A lodge floats amid adventure, sights, and solitude, protected inside a massive rain forest

May 04, 2008|Kari J. Bodnarchuk, Globe Correspondent

"It's so peaceful and so quiet," said Gisela Pierburg from Switzerland as she stood on the dock at King Pacific Lodge gazing out at a placid bay ringed by ancient rain forest and uninhabited islands. "Here, it's really like the wild west. This is something we don't have in Europe, no way."

The first thing to strike many visitors at this wilderness lodge in British Columbia's Inside Passage is the pure silence, save for the occasional cry of a bald eagle overhead or the poof of a humpback exhaling in the bay. The lodge sits in the middle of the Great Bear Rainforest, a 4.4-million-acre park established in 2006 that covers an area twice the size of Yellowstone National Park.

Built on a barge, this floating lodge, with its spa, two-story stone fireplace, and cathedral ceilings, gets towed 100 miles down the coast each spring from its wintering grounds in the port city of Prince Rupert to Princess Royal Island on the province's central coast.

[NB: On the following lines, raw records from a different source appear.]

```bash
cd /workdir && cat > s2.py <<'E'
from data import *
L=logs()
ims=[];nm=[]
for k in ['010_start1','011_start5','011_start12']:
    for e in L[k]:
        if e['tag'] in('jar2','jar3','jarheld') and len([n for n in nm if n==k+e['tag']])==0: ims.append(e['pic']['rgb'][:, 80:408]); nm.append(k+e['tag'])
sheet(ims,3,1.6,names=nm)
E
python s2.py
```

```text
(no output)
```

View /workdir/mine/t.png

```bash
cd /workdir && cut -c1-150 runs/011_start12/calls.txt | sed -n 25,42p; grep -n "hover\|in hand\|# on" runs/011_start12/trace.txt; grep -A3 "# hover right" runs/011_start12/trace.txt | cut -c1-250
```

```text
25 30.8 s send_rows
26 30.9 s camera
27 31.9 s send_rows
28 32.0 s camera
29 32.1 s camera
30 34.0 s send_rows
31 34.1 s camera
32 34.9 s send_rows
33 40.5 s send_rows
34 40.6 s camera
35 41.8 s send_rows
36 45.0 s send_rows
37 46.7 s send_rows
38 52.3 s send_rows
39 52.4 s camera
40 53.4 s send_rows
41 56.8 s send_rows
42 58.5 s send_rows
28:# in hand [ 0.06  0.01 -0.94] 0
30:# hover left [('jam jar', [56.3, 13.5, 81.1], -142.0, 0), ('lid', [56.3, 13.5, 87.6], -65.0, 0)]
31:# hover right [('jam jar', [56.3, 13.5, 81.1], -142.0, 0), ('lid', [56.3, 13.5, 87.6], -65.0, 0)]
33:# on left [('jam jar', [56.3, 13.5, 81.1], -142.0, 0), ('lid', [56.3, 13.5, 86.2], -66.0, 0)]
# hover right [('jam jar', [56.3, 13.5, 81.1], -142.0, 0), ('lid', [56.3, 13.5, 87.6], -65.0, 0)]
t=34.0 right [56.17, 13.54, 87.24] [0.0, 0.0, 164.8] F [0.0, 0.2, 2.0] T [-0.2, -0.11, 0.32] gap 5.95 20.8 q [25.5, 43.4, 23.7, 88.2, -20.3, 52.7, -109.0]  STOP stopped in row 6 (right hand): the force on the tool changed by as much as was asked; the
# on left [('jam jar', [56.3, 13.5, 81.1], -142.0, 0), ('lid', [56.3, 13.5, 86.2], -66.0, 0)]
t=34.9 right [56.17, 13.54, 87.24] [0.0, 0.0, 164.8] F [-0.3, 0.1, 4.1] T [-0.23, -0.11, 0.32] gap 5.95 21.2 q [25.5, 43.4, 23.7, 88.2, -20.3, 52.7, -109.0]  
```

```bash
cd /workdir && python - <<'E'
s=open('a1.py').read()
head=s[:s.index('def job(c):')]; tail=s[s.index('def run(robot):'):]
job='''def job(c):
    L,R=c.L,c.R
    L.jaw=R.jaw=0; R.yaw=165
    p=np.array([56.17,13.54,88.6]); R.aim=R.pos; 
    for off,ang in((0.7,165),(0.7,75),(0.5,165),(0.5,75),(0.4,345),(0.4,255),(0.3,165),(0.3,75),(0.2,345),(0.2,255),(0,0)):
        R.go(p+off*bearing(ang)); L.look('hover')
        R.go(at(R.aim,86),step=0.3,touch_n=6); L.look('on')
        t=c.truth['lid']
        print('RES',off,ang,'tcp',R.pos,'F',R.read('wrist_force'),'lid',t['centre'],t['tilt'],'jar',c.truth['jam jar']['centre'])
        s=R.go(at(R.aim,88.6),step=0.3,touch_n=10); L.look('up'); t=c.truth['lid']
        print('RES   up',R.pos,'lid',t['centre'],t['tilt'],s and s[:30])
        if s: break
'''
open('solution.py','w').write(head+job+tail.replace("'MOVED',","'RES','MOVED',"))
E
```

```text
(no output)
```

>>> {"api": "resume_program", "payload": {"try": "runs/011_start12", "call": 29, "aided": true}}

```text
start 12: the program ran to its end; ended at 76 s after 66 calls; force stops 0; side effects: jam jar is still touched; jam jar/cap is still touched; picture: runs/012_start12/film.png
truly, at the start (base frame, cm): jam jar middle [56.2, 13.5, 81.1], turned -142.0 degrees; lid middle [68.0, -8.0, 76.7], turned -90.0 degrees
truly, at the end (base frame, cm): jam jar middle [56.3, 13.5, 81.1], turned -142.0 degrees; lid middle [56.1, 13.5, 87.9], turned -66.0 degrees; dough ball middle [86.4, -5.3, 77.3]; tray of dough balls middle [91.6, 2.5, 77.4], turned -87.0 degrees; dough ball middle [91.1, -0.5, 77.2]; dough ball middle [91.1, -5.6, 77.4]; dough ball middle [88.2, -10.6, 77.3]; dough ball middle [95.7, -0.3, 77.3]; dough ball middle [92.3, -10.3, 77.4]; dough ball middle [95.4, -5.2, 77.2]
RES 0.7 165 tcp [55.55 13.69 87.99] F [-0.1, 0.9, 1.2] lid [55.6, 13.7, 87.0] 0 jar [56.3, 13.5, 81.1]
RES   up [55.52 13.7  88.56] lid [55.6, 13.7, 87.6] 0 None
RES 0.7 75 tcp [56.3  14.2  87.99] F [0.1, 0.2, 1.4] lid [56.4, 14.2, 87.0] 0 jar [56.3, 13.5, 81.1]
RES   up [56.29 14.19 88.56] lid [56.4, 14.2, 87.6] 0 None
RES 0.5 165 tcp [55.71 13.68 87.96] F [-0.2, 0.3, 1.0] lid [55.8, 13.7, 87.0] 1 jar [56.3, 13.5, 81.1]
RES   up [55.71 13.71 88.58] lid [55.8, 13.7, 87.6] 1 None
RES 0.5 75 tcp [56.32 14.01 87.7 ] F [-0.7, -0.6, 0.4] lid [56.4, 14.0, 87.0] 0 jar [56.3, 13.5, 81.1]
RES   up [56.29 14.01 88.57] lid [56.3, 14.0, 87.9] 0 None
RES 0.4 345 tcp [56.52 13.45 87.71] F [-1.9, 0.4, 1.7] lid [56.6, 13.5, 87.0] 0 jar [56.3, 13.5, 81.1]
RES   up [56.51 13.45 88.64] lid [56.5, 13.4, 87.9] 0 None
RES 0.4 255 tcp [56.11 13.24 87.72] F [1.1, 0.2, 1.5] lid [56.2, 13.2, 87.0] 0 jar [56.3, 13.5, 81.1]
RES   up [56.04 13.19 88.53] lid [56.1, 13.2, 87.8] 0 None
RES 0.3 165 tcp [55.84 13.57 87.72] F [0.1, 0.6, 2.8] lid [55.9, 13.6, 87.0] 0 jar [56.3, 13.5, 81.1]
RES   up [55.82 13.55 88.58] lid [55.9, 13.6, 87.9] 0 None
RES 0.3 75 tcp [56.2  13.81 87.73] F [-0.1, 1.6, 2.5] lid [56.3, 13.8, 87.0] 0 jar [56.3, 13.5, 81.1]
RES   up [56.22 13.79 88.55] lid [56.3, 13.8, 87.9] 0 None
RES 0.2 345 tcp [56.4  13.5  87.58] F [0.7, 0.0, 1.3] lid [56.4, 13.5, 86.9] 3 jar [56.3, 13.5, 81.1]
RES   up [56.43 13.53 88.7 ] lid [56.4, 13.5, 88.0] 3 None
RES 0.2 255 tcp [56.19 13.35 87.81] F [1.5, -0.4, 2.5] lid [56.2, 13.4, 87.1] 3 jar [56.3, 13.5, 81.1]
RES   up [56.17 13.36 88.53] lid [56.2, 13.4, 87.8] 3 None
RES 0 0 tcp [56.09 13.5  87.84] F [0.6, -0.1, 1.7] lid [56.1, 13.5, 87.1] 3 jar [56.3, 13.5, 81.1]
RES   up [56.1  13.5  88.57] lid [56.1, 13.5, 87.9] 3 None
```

From May to September, it is moored next to a cascading waterfall in Barnard Harbour, a horseshoe-shaped bay that's backed by the Coast Mountains and surrounded by impenetrable forest, where emerald-green moss engulfs the cedar and fir trees.

Guests here can explore high-alpine ice fields, remote rivers teeming with salmon, and uninhabited islands with white sandy beaches and wildlife found only in this part of the world. The Kermode bear, or "spirit bear" as it is known by the local Gitga'at people, wanders the forests and can often be spotted hunting for salmon spawning in the area's rivers come September. What makes this black bear unique is its ivory coloring, the result of a double-recessive gene.

"In First Nations' tradition, the Raven created the world and created man, and the legend is that the Raven made every 10th bear white to remind him of the time when the land was covered in ice and snow," said Norm Hann, who developed King Pacific Lodge's adventure program, trains its guides, and runs customized trips in the area through his company, Tantalus Adventures.

When I visited in July, the guests ranged in age from 13 to mid-70s, and included a honeymoon couple, a family celebrating their nephew's graduation, and travelers from as far away as Brazil and Pierburg's homeland. We arrived at this classy, rustic resort by floatplane from Prince Rupert, an hour away.

After a champagne welcome and lunch, we branched off in different directions for an afternoon of adventure. Some kayaked around islands where seals and sea otters played, hiked along pristine rivers in search of black bears, or trolled for salmon and halibut in nearby fiords. Others went on helicopter adventures, accessing remote rivers to hook salmon or trout, or getting dropped off in the wilderness for guided hikes to peaks yet to be named.